Thursday, August 15, 2013

this was my second year participating in the big latch on here in Fairbanks. It was great to see many moms and children of all ages participating. In such company it was the only place I would ever feel comfortable allowing zilla to nurse in public.

well of course I was met with positive attitudes,  but I felt as if it was out of place for me.

I don't particularly enjoy nursing zilla.  I haven't for about a year now and he only nurses every few days especially on a stressful day.  I let him but I don't feel like it's anything special anymore.  I feel like he uses it as a crutch.  although I have began to introduce other methods of comforting (like hugs and kisses), I do it because all hell would break loose if I didn't.  I know that all hell breaks loose because he NEEDS the comfort though.  It's just hard to understand unless you've been through it.  It's kind of like when you really need ice cream but all you got is frozen yogurt.  sometimes it's ok but sometimes it just doesn't cut it.  I've been trying to wean him since I was pregnant with bean. i have been taking it one day at a time for twenty months. sometimes I feel like the breastfeeding community doesn't embrace the fact that nursing is sometimes not that great. 

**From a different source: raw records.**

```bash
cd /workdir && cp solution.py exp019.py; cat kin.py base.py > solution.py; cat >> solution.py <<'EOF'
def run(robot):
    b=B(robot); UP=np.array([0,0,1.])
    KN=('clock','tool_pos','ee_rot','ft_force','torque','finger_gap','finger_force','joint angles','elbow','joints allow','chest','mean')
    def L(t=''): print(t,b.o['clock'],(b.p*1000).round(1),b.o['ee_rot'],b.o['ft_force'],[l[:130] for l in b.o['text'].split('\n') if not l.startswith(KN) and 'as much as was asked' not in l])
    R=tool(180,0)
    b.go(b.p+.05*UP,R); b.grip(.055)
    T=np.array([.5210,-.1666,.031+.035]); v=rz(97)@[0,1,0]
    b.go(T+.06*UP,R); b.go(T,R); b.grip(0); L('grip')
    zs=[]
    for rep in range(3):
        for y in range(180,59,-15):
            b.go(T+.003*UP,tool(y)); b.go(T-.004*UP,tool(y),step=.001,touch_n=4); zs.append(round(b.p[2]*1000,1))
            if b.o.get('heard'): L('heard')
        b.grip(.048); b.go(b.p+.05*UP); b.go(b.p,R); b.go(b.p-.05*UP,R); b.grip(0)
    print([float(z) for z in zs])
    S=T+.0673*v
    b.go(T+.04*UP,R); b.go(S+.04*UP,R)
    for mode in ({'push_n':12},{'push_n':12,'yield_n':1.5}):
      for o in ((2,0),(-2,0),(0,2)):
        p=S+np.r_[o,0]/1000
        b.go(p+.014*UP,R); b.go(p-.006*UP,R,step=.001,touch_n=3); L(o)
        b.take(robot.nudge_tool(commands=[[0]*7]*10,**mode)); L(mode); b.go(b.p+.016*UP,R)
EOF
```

yes it's nice to have positive affirmations but I want a community where I could say "this sucks (literally)". I want a community that says "how is it going?" than "that's great". breastfeeding is so much more complex.  there are so many different emotions involved but we tend to get caught up in only the good ones.  I think there are a lot of negative feelings that we may not feel comfortable divulging to others because of the way the culture is.  I admit it, I sometimes tell people I'd wish he'd just quit and they think I am joking.  I am counting the days when he will wean.  I am going to throw myself a hell of a party.

1 comment:

  1. I remember that I felt such an overwhelming amount of guilt when I weaned Mimi because.....I didn't really feel that guilty. I was SO DONE by the time she was two. I felt horrible, but then I got meds and my mind got healthy and I was a better mom.

    Don't feel bad. At this age Zilla is old enough to learn about limitations and that sometimes shit doesn't go the way you want, but SHINY!!! and off he goes eventually. It's so hard though, I'm sorry you're feeling this way.